With a Song in my Heart – 40 Days of Sacred Songs
Day 2 – Thursday after Ash Wednesday
To Listen: Sweet Sacrament Divine
1. Sweet sacrament divine,
hid in thy earthly home,
lo, round thy lowly shrine,
with suppliant hearts we come;
Jesus, to thee our voice we raise,
in songs of love and heartfelt praise,
sweet sacrament divine,
sweet sacrament divine.
2. Sweet sacrament of peace,
dear home of ev’ry heart,
where restless yearnings cease,
and sorrows all depart,
there in thine ear all trustfully
we tell our tale of misery,
sweet sacrament of peace,
sweet sacrament of peace.
3. Sweet sacrament of rest,
Ark from the ocean’s roar,
within thy shelter blest
soon may we reach the shore;
save us, for still the tempest raves;
save, lest we sink beneath the waves,
sweet sacrament of rest,
sweet sacrament of rest.
4. Sweet sacrament divine,
earth’s light and jubilee,
in thy far depths doth shine
thy Godhead’s majesty;
sweet light, so shine on us, we pray,
that earthly joys may fade away,
sweet sacrament divine,
sweet sacrament divine.
Francis Stanfield (1835-1914) alt.
From the Scriptures:
16 The cup of blessing that we bless, is it not a sharing in the blood of Christ? The bread that we break, is it not a sharing in the body of Christ? 17 Because there is one bread, we who are many are one body, for we all partake of the one bread.
(1 Corinthians 10v16-17)
What? How do we move, almost seamlessly from Evangelical Gospel Hall Choruses to a Roman Catholic Devotion to the Sacrament? (I hope you enjoyed the version in the video?)
All is explained by going back to the first time I received communion. Although being, as I only discovered when I went to a Boarding School, that I have been a lifelong Anglican, the very first time I received communion it was in a Roman Catholic Church. Let me tell you the story.
In my toddler years my brother and I were pretty much raised by our mum alone as Dad was often at sea onboard the submarine HMS Andrew (hence my first name). Only when he transferred to a new boat as part of the flotilla stationed in Malta did we settle down to a family routine – well as much of a routine as Military families have! This meant that, in good old C-of-E fashion, that we had to ‘be done’. Finally with some roots, aged six and five, my brother and I were baptised in the ship’s bell of the submarine depot ship HMS Narvik whilst she was moored in Msida Creek, Sliema.
We both went to a Sunday School in Paola with Maltese children, who at that age were preparing for their First Communion. When one of the nuns discovered that I had been recently baptised but wasn’t, because I was Anglican, going to make my First Communion she took matters into her own hands.

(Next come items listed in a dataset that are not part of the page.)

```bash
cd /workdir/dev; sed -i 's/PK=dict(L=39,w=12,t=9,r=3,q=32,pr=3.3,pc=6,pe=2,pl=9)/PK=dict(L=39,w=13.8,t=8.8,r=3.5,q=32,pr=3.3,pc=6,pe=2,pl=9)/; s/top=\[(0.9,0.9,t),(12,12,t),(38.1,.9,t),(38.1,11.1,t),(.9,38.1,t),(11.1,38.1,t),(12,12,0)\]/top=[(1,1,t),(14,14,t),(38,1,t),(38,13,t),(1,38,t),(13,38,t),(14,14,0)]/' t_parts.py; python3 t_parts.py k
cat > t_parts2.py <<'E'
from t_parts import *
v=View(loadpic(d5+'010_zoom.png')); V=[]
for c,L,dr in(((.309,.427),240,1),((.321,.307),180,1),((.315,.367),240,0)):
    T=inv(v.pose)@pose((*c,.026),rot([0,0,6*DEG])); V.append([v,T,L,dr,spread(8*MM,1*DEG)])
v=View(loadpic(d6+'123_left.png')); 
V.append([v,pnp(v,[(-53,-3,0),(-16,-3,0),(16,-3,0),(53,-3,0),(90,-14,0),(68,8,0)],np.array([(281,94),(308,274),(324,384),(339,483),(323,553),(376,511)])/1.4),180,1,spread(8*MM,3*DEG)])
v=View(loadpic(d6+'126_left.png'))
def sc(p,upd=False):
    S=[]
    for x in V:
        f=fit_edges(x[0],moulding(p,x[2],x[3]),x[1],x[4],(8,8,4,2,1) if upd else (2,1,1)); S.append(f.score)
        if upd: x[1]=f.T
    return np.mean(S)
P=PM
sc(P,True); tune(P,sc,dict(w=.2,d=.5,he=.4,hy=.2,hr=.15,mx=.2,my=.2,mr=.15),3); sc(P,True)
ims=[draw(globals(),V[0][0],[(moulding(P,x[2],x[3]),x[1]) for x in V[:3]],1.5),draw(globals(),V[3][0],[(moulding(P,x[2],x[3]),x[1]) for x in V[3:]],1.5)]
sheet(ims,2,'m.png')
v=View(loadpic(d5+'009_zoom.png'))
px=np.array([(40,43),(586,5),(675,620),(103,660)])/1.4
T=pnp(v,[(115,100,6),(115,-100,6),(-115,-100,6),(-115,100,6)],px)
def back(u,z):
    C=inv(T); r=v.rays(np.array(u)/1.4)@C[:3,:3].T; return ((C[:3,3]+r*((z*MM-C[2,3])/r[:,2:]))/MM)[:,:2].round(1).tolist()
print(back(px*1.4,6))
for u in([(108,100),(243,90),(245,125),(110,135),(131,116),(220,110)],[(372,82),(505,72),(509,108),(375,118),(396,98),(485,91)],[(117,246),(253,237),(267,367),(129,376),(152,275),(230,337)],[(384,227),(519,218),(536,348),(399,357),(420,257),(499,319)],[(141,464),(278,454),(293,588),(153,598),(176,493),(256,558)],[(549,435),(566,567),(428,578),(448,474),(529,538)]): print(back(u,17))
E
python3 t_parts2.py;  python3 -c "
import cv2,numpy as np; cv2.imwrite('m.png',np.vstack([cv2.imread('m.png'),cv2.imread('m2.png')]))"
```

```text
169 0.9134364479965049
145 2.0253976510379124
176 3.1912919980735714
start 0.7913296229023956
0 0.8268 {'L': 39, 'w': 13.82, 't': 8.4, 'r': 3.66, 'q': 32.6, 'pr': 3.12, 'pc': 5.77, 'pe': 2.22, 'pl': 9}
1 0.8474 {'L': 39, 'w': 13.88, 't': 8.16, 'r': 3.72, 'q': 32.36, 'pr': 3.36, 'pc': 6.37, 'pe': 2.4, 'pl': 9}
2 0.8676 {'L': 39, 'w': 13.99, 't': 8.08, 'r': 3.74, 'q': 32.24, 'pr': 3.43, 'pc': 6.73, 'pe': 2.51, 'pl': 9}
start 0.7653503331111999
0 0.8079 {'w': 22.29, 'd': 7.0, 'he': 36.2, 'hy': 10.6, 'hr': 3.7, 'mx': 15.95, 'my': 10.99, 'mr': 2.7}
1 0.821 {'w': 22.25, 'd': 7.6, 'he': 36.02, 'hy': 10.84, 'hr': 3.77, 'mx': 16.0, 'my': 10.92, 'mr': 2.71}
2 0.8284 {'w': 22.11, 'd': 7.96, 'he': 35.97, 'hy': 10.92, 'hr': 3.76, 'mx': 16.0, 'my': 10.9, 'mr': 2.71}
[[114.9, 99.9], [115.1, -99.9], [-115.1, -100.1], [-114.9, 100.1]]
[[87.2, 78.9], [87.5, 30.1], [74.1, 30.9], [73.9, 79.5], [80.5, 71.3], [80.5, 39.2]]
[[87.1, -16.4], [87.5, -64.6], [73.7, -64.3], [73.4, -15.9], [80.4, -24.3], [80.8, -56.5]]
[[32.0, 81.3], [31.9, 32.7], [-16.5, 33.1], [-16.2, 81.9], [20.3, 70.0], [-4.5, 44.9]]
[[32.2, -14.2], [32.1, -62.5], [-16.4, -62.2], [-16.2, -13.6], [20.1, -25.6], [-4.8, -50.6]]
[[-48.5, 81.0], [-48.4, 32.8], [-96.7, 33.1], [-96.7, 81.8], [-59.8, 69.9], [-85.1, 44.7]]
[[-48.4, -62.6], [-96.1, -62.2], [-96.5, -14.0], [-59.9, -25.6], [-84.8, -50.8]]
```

The earliest memory that I can claim for my own is kneeling at the communion rail in the church in Paola while a caring young nun ‘sneaked’ a consecrated wafer out of the Tabernacle so that I could make my First Communion. Looking back I put her actions down to her anticipating the discussions of the Second Vatican Council. Whatever motivated her, I am deeply grateful.
This was the first time someone let me know that I was special to God
This was the first time I was aware that there was ‘a great big Someone’ who smiled on me.
This was the first time that I knew that, in a childish (which is sometimes the best) way that I was valued and some adults would take risks to care for me.
Each time we visit Malta I go to that same church, kneel at the communion rail and, sometimes with tears in my eyes pray my ‘thank yous’.
Acceptance, especially by those whom you look to for guidance, comfort, and care, is what it means to be on the receiving end of God’s generous love.
I didn’t deserve to have communion.
I hadn’t been prepared to receive communion.
I didn’t belong to the communion ‘club’
But yet I ate…
This was ‘Love Bade me Welcome’ in action!
Much later, when I was chaplain at St Martin’s School in Rosettenville, Johannesburg, every so often a student who wasn’t confirmed came forward to receive communion. If they did this often we would talk about confirmation. But that was not always why they came forward. They were hungry (aren’t adolescents always hungry? Not only for food) and needed a sliver of wafer and a sip of wine. Some had not been baptised. Some were self-declared atheists. Some were Hindu or Muslim. But wherever they came from they came forward.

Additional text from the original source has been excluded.